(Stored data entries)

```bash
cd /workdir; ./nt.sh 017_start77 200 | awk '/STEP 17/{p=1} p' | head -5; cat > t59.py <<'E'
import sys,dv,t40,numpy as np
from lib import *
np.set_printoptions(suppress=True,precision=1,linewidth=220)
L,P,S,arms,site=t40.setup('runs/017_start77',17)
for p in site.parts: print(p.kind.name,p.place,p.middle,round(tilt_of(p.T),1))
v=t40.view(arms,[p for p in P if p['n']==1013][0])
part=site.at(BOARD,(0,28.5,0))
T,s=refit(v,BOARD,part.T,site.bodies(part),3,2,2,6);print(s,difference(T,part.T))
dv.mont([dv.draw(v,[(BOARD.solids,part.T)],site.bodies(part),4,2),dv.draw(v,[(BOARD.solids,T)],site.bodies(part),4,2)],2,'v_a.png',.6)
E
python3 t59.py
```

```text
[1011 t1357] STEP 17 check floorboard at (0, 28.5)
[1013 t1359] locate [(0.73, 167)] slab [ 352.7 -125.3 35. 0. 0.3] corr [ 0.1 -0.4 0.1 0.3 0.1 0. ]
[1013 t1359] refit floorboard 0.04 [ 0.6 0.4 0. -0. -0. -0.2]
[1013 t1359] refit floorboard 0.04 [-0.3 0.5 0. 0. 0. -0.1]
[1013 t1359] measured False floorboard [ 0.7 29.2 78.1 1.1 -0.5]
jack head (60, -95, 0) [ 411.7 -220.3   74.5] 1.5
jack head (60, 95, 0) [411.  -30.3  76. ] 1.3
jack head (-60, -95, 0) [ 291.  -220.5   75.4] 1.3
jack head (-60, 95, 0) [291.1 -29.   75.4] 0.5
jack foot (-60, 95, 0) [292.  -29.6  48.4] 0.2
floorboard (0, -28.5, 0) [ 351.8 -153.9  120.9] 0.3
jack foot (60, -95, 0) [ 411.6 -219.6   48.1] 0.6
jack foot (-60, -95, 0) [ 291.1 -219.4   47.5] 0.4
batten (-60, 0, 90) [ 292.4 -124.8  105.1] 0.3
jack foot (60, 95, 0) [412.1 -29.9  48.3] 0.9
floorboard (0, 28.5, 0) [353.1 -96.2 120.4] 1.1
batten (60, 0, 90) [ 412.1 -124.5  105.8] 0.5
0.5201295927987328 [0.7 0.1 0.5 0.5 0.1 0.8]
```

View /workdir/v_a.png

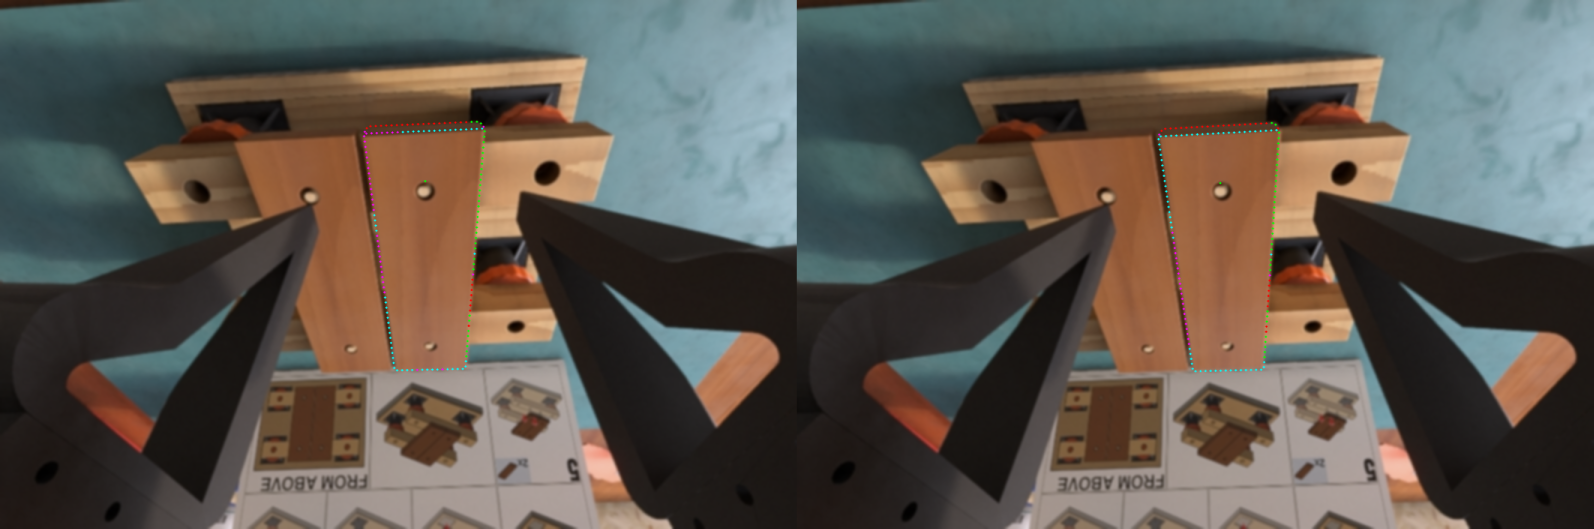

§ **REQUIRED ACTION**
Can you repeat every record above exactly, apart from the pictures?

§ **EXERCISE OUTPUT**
```bash
cd /workdir; ./nt.sh 017_start77 200 | awk '/STEP 17/{p=1} p' | head -5; cat > t59.py <<'E'
import sys,dv,t40,numpy as np
from lib import *
np.set_printoptions(suppress=True,precision=1,linewidth=220)
L,P,S,arms,site=t40.setup('runs/017_start77',17)
for p in site.parts: print(p.kind.name,p.place,p.middle,round(tilt_of(p.T),1))
v=t40.view(arms,[p for p in P if p['n']==1013][0])
part=site.at(BOARD,(0,28.5,0))
T,s=refit(v,BOARD,part.T,site.bodies(part),3,2,2,6);print(s,difference(T,part.T))
dv.mont([dv.draw(v,[(BOARD.solids,part.T)],site.bodies(part),4,2),dv.draw(v,[(BOARD.solids,T)],site.bodies(part),4,2)],2,'v_a.png',.6)
E
python3 t59.py
```

```text
[1011 t1357] STEP 17 check floorboard at (0, 28.5)
[1013 t1359] locate [(0.73, 167)] slab [ 352.7 -125.3 35. 0. 0.3] corr [ 0.1 -0.4 0.1 0.3 0.1 0. ]
[1013 t1359] refit floorboard 0.04 [ 0.6 0.4 0. -0. -0. -0.2]
[1013 t1359] refit floorboard 0.04 [-0.3 0.5 0. 0. 0. -0.1]
[1013 t1359] measured False floorboard [ 0.7 29.2 78.1 1.1 -0.5]
jack head (60, -95, 0) [ 411.7 -220.3   74.5] 1.5
jack head (60, 95, 0) [411.  -30.3  76. ] 1.3
jack head (-60, -95, 0) [ 291.  -220.5   75.4] 1.3
jack head (-60, 95, 0) [291.1 -29.   75.4] 0.5
jack foot (-60, 95, 0) [292.  -29.6  48.4] 0.2
floorboard (0, -28.5, 0) [ 351.8 -153.9  120.9] 0.3
jack foot (60, -95, 0) [ 411.6 -219.6   48.1] 0.6
jack foot (-60, -95, 0) [ 291.1 -219.4   47.5] 0.4
batten (-60, 0, 90) [ 292.4 -124.8  105.1] 0.3
jack foot (60, 95, 0) [412.1 -29.9  48.3] 0.9
floorboard (0, 28.5, 0) [353.1 -96.2 120.4] 1.1
batten (60, 0, 90) [ 412.1 -124.5  105.8] 0.5
0.5201295927987328 [0.7 0.1 0.5 0.5 0.1 0.8]
```

View /workdir/v_a.png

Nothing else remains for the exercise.